Registra-se, todavia, em caráter de ressalva, que o art. 4º da proposição estabelece a entrada em vigor na data de sua publicação, ao passo que o cumprimento dos deveres previstos no projeto de lei pressupõe a reprogramação do sistema de emissão da guia de arrecadação e a disponibilização das informações em endereço eletrônico, providências que demandam prazo e dispêndio não estimados nos autos. Recomenda-se, por emenda modificativa, a fixação de período de vacância compatível com a adequação necessária, preferencialmente com eficácia a partir do exercício financeiro seguinte, de modo a não alcançar lançamento já em curso.

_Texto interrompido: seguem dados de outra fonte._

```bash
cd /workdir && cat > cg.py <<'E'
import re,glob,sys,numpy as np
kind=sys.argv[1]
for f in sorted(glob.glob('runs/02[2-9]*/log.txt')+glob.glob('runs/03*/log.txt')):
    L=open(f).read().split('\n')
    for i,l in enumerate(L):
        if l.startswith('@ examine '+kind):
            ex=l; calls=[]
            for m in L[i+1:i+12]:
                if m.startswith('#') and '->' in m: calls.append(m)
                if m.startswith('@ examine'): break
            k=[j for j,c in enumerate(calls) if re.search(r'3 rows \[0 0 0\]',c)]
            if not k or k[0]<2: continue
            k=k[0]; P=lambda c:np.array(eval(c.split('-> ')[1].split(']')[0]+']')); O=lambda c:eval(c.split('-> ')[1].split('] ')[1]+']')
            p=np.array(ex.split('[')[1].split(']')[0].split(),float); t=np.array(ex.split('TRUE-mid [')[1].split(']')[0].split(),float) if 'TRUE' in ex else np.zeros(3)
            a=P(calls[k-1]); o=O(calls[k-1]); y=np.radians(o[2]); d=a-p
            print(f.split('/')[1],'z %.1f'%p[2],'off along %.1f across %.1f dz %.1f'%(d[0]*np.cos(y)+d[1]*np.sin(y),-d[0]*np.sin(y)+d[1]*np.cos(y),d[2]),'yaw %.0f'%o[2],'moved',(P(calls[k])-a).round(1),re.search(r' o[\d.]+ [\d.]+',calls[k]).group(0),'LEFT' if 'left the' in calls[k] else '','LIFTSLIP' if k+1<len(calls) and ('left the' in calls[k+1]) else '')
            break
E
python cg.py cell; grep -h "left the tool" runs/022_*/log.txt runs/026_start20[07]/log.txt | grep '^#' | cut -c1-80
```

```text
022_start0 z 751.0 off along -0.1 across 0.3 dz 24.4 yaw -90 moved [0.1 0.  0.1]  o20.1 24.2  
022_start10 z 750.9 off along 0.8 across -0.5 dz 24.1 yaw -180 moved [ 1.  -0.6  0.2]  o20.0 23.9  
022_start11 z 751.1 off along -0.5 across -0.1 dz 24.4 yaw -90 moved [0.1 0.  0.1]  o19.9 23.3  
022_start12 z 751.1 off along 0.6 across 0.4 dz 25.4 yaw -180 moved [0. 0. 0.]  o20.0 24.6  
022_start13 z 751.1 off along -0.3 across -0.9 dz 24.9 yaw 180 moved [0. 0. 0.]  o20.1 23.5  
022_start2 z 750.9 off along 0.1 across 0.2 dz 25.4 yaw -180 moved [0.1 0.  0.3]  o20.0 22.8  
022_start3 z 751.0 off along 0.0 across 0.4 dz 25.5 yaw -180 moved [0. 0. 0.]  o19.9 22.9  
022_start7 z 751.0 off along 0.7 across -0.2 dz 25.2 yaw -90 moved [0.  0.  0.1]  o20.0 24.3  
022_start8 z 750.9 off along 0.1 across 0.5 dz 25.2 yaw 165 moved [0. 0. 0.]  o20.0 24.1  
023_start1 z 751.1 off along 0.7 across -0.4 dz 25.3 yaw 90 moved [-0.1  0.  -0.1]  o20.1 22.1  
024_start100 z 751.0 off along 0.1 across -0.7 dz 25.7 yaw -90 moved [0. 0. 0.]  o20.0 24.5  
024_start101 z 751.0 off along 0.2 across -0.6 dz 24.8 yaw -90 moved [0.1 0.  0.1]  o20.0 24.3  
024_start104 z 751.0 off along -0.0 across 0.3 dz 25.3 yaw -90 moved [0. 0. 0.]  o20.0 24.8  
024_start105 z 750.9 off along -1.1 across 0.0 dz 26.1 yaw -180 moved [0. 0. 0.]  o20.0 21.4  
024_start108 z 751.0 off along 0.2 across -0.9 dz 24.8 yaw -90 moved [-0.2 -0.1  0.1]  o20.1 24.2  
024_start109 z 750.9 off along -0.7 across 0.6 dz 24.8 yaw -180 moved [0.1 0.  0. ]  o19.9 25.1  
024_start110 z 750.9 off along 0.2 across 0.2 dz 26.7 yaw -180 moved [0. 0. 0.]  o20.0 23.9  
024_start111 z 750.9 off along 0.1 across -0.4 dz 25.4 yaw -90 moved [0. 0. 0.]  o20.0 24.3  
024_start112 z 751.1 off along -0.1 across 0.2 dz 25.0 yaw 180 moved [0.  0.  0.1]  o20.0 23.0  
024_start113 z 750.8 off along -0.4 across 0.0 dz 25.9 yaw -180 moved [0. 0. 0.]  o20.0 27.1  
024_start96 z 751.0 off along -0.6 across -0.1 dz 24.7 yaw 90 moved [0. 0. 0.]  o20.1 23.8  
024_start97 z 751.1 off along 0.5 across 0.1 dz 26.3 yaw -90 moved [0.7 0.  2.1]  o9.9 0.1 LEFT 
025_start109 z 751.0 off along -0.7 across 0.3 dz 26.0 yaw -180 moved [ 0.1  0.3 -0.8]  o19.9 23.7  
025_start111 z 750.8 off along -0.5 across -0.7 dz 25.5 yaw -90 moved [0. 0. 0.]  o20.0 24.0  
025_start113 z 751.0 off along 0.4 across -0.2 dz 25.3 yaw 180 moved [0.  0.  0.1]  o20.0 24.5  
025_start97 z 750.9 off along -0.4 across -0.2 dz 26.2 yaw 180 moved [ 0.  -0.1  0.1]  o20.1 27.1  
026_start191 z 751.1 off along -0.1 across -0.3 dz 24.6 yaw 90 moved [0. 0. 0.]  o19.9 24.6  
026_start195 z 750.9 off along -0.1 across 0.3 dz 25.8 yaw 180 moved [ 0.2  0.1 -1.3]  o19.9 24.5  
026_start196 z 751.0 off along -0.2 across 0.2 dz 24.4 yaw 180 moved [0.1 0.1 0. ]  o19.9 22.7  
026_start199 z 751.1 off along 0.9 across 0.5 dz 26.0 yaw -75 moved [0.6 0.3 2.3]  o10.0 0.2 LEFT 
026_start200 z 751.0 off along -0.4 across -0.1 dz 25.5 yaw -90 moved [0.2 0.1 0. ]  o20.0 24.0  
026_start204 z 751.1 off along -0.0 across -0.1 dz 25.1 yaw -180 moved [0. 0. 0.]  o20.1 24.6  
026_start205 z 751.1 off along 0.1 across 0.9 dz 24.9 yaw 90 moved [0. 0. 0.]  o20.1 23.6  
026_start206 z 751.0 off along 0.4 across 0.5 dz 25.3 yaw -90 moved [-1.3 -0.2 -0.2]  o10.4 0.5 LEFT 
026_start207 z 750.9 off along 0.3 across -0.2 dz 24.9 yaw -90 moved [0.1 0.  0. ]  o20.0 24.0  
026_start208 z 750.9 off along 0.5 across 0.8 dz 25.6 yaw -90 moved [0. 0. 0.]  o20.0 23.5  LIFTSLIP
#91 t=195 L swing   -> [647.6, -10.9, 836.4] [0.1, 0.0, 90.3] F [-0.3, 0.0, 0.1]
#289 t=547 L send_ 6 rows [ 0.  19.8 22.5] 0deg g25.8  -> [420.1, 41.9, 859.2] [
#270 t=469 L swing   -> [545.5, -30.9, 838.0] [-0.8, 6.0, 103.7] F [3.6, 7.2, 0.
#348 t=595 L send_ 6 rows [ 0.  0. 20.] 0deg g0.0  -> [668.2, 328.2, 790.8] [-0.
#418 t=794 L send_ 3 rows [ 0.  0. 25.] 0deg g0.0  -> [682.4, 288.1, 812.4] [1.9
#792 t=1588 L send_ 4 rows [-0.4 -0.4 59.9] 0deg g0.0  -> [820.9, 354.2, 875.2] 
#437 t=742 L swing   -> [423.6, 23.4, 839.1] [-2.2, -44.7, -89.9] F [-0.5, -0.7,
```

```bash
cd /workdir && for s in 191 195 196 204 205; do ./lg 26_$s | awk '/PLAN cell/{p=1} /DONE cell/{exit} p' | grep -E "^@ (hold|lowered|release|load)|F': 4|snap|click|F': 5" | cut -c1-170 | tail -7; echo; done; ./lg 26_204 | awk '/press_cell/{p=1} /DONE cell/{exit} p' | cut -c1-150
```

Quanto ao quórum necessário para aprovação da matéria, em vista ao que aduz o art. 200 do Regimento Interno, por inexistir previsão expressa em sentido contrário, será adotado no caso em comento a maioria simples como número mínimo de votos para apreciação e aprovação da matéria.
Diante dessas razões, emite-se parecer favorável ao regular andamento do Projeto de Lei Ordinária em questão, observadas as disposições deste parecer, devendo ser encaminhado para análise da Comissão de Legislação, Justiça e Redação Final e, posteriormente, à deliberação do Plenário. Ressalta-se que o parecer jurídico emitido possui natureza meramente opinativa, cabendo a decisão final exclusivamente aos dignos membros desta Casa Legislativa.
No que tange à verificação da existência de interesse público, a Procuradoria Jurídica não irá se pronunciar, pois caberá tão somente aos vereadores no uso da função legislativa, verificar a viabilidade ou não desta proposição, respeitando-se para tanto as formalidades legais e regimentais.